ヰンジャゴー
与論町大字麦屋2087-1番地
ヰンジャゴーは西区集落のほぼ中央部に位置する標高50mの地点にある井戸です。
自然湧水を水源に利用した井戸と考えられていますが、
水量は豊富で昭和期の中頃以前に比べて水量が少なくなったという話もありますが、
現在でも枯れることなく透明な湧水を湛えています。
また、このヰンジャゴーには羽衣伝説が伝わっています(以下、筆者の改訳が入ります)。
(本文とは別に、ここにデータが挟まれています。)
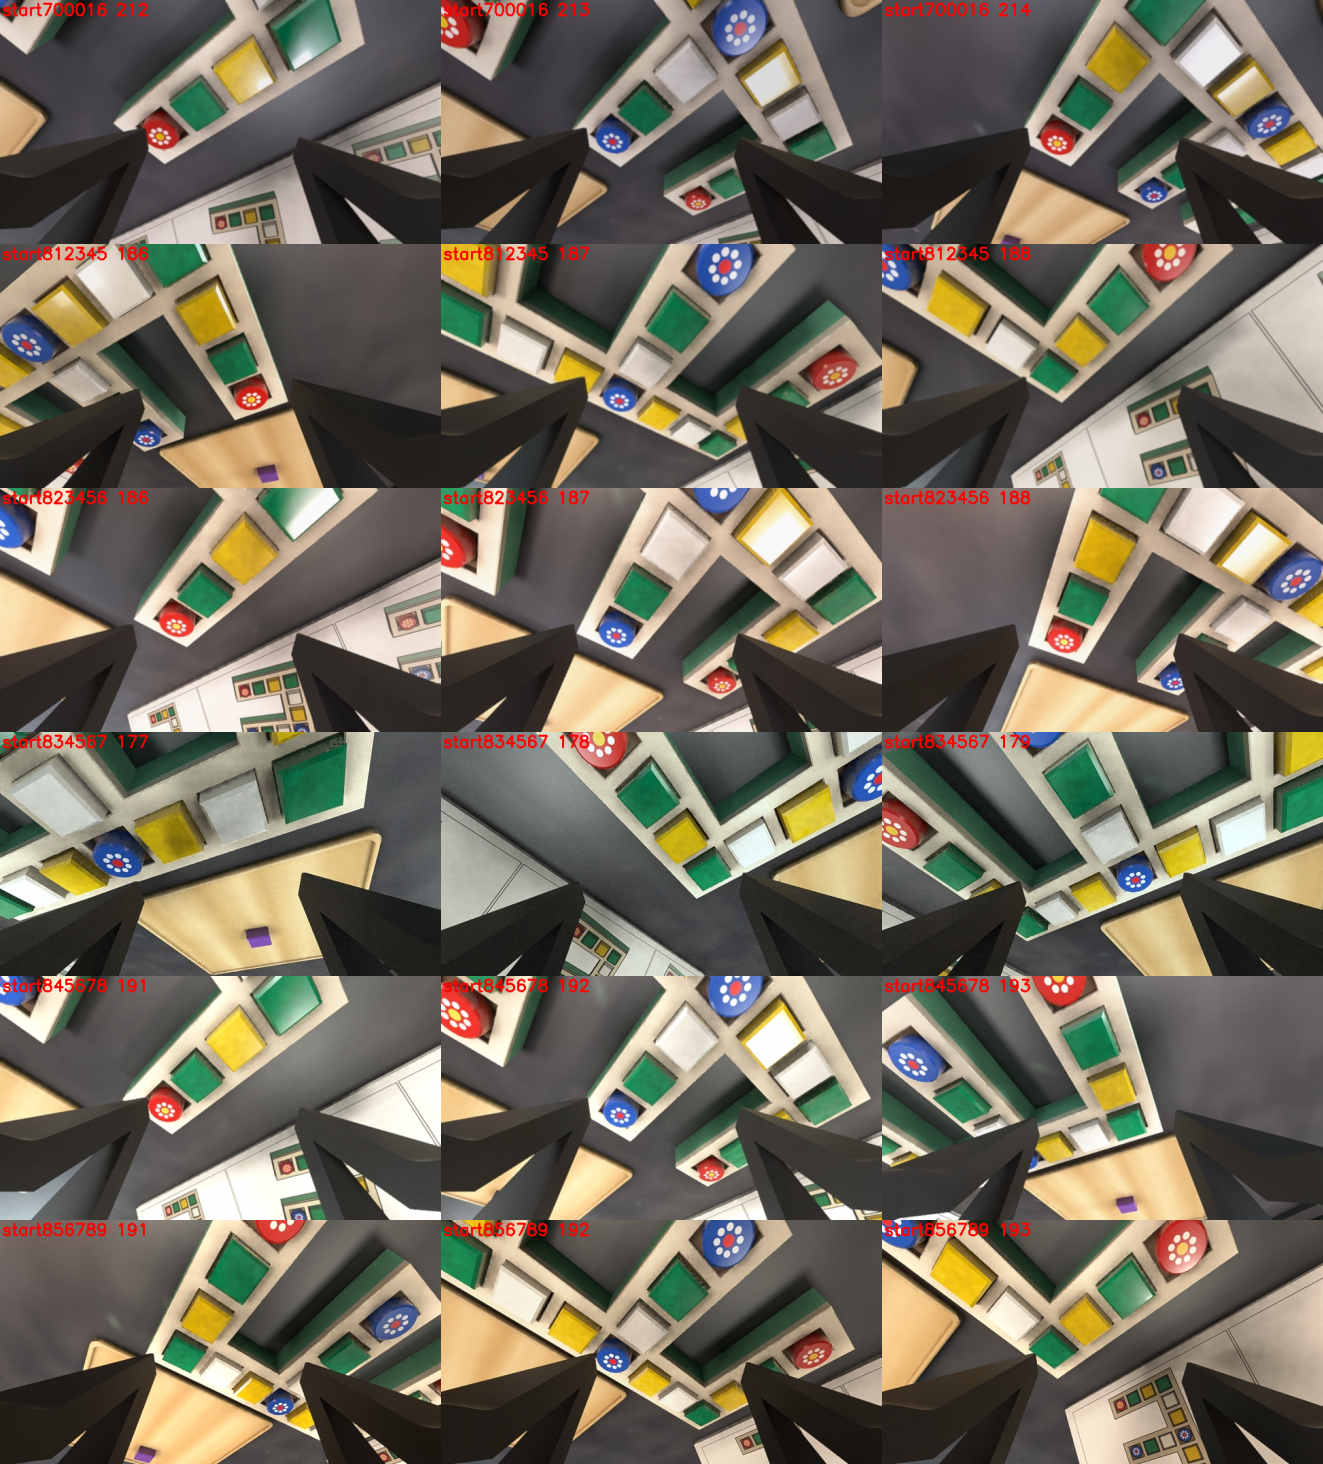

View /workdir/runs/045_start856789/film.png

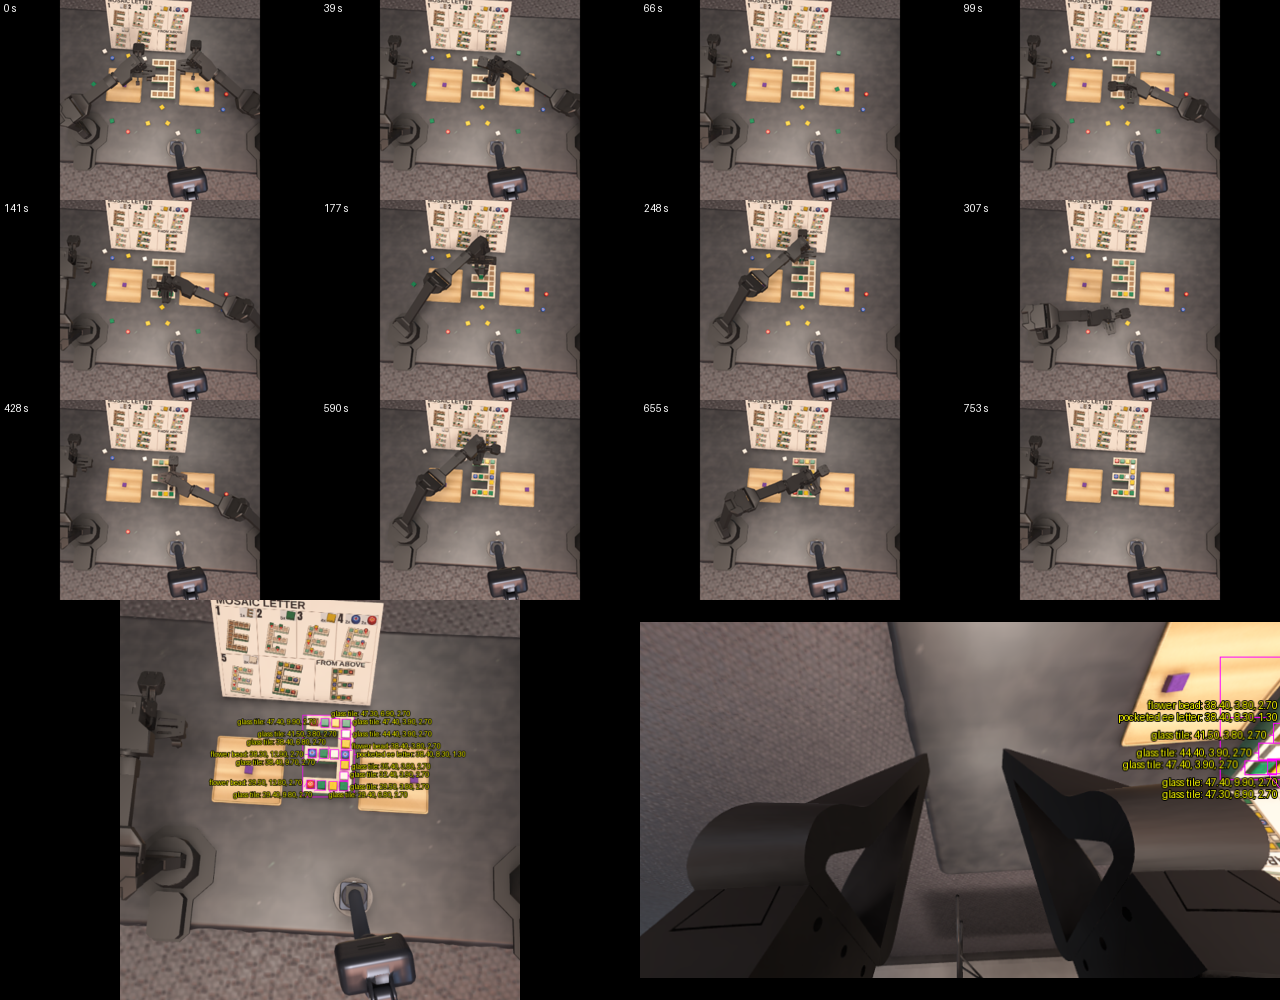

昔、天女が水浴びをしていたところ、その姿に心を奪われた正(ショウ)の若者が
天女の羽衣を隠してしまいました。羽衣がなく天女が困っているところ、
その若者は素知らぬ顔で天女に助けの手を差し伸べました。
この若者の行動に心打たれた天女は、その後自分の羽衣を隠した男性とは知らず、
その若者と結ばれることになりました。二人の間に子どもが生まれ、
幸せな生活を送っていましたが、子どもが家の高倉に羽衣が隠してあることを
歌って遊んでいるのを聞いた天女は、羽衣を取り返して天に帰ってしまったというお話です。
このほかにも、井戸の隣には古い鍛冶屋跡が伝わっており、
与論島の歴史や民俗を語る上でも大変重要な井戸です。